Herr R D, Murdock R T, Davis R K
University of Utah School of Medicine, Salt Lake City.
Am Fam Physician. 1991 Sep;44(3):878-88.
The head and neck contain a number of spaces that can be invaded by organisms of the mouth or by spread of cervical osteomyelitis. Infection in these spaces may progress from superficial infection to cellulitis to the formation of an abscess requiring immediate drainage. Spread of infection between spaces depends on anatomic location. Most patients require hospitalization and intravenous antibiotic therapy. Because a deep space infection may be occult, a high index of suspicion is required for diagnosis. Early recognition is necessary to avoid tissue damage, bacteremia or airway compromise. The possibility of deep space infection should be considered in any patient who does not respond to the usual treatment of an abscessed tooth or tonsillitis. This type of infection also should be considered in a toxic patient who has a fever of unknown origin, with or without blood cultures that show anaerobic organisms. Computed tomography or magnetic resonance imaging is usually necessary to locate the infection and to detect suppuration that will be amenable to surgical exploration and drainage.

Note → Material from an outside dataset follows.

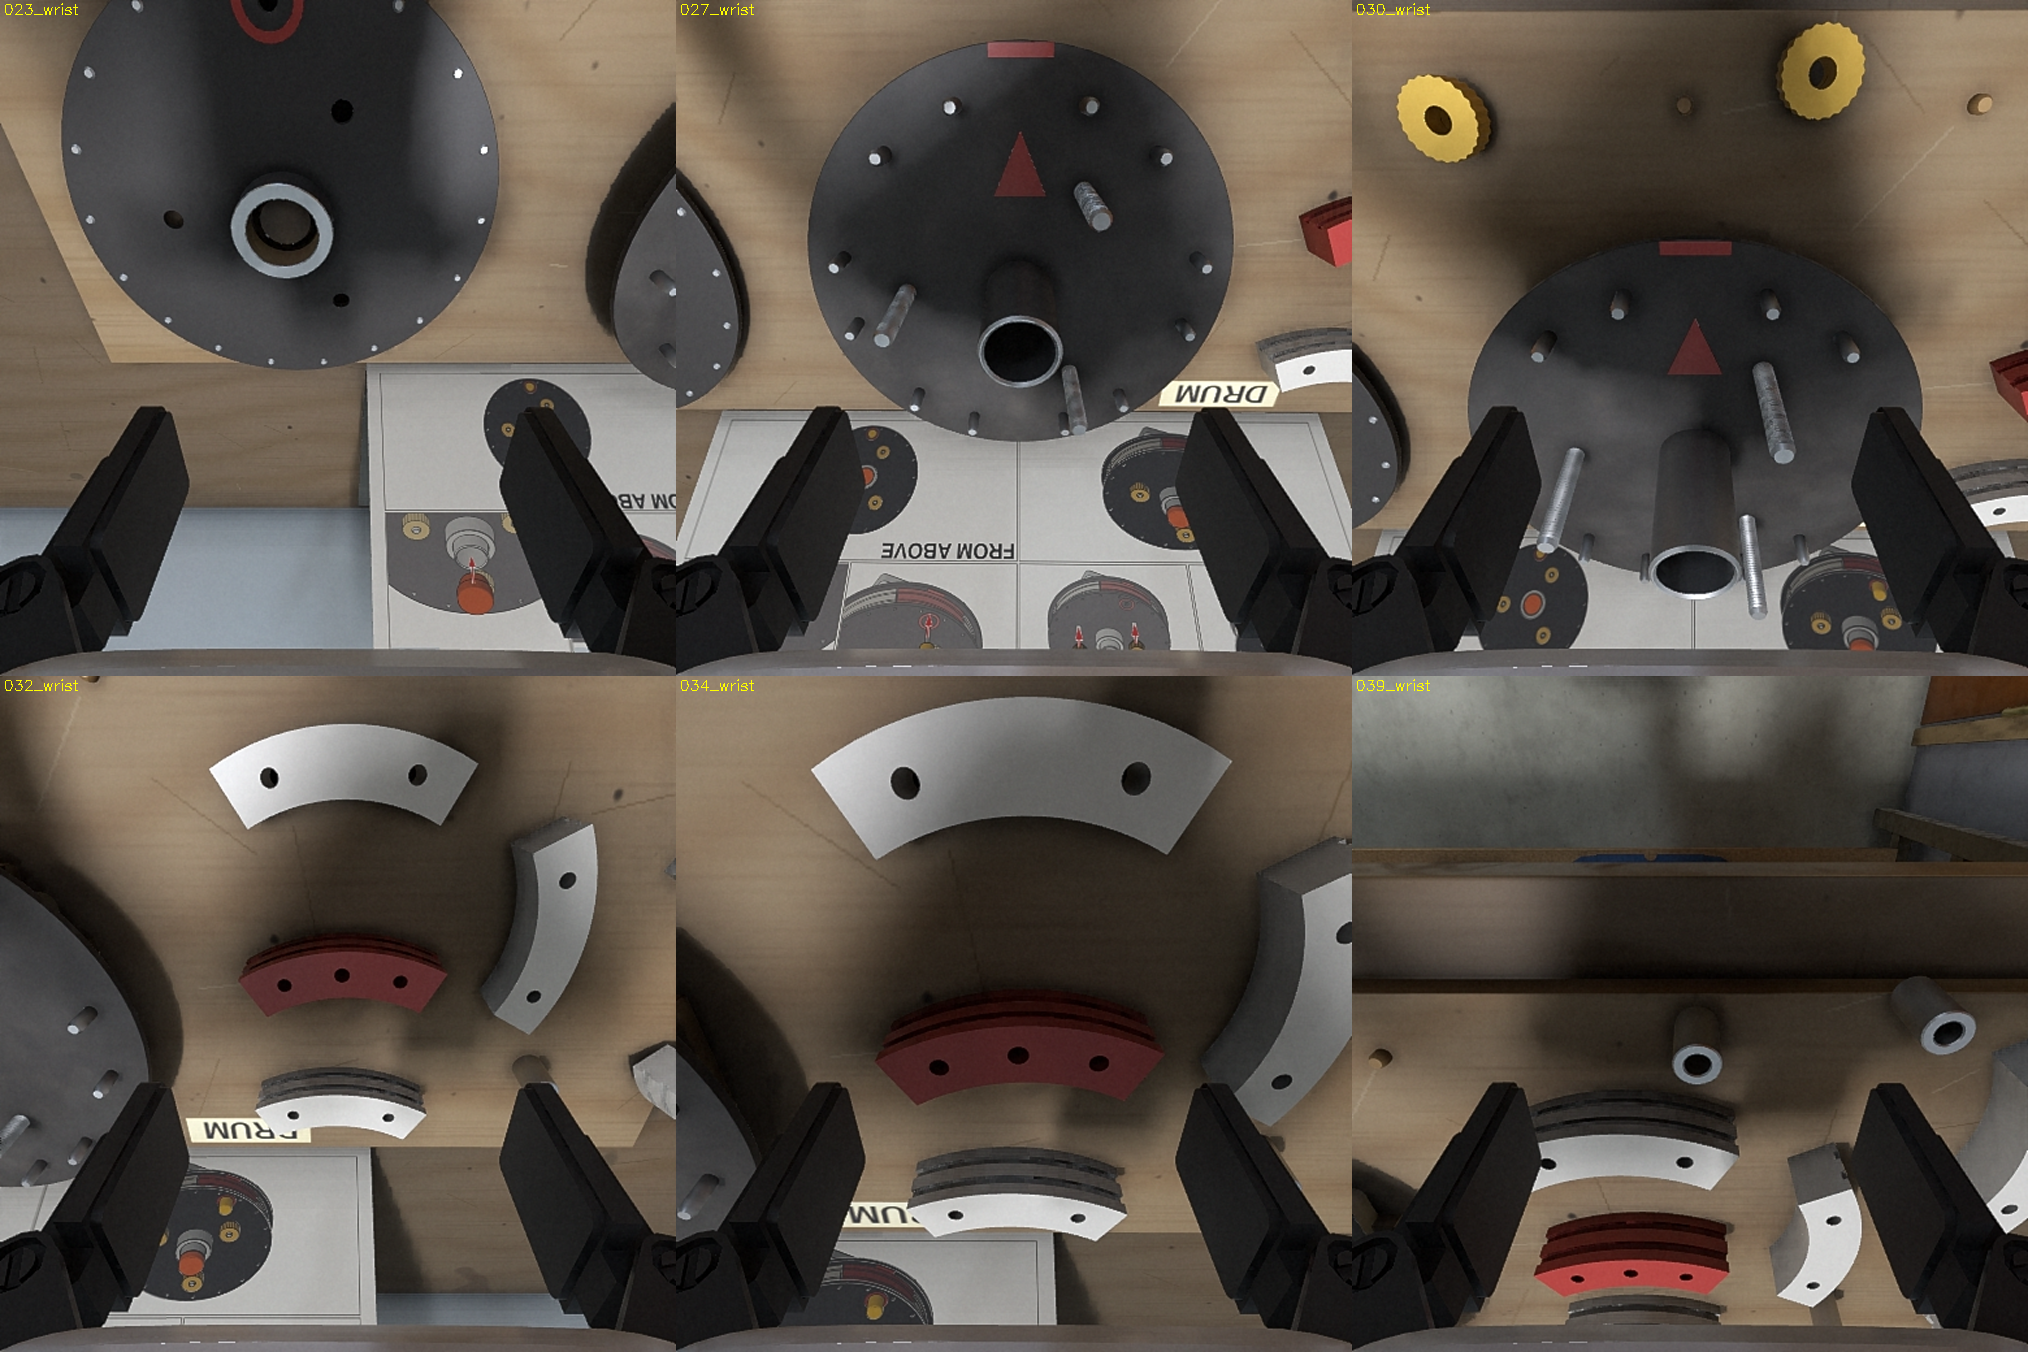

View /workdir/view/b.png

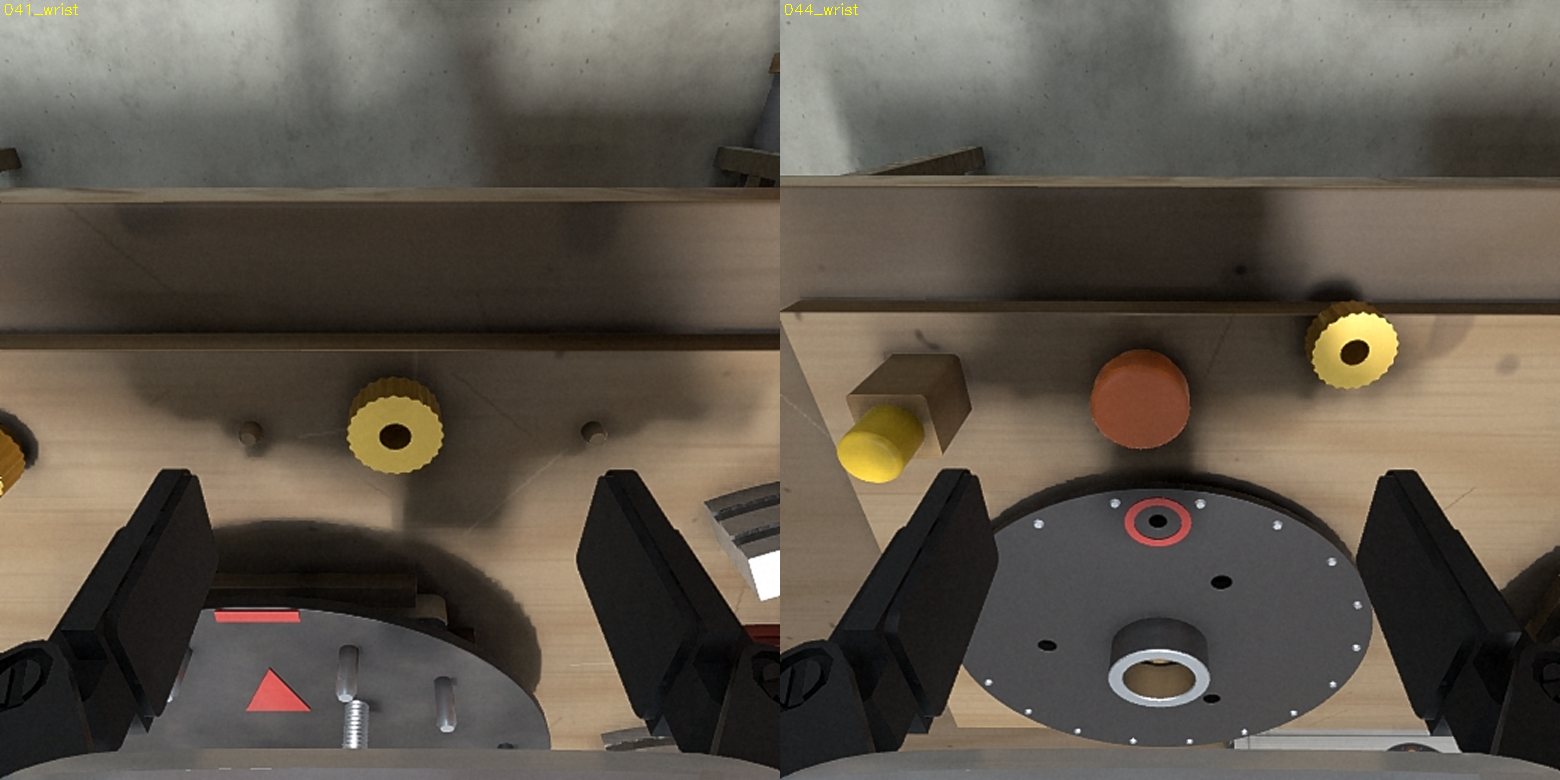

头颈部包含许多间隙,口腔中的微生物或颈椎骨髓炎的扩散可侵入这些间隙。这些间隙中的感染可能从浅表感染发展为蜂窝织炎,进而形成需要立即引流的脓肿。间隙之间的感染扩散取决于解剖位置。大多数患者需要住院并接受静脉抗生素治疗。由于深部间隙感染可能隐匿,诊断时需要高度怀疑。早期识别对于避免组织损伤、菌血症或气道受损至关重要。对于任何对脓肿性牙齿或扁桃体炎的常规治疗无反应的患者,都应考虑深部间隙感染的可能性。对于不明原因发热的中毒患者,无论血培养是否显示厌氧菌,也应考虑这种类型的感染。通常需要计算机断层扫描或磁共振成像来定位感染并检测适合手术探查和引流的化脓情况。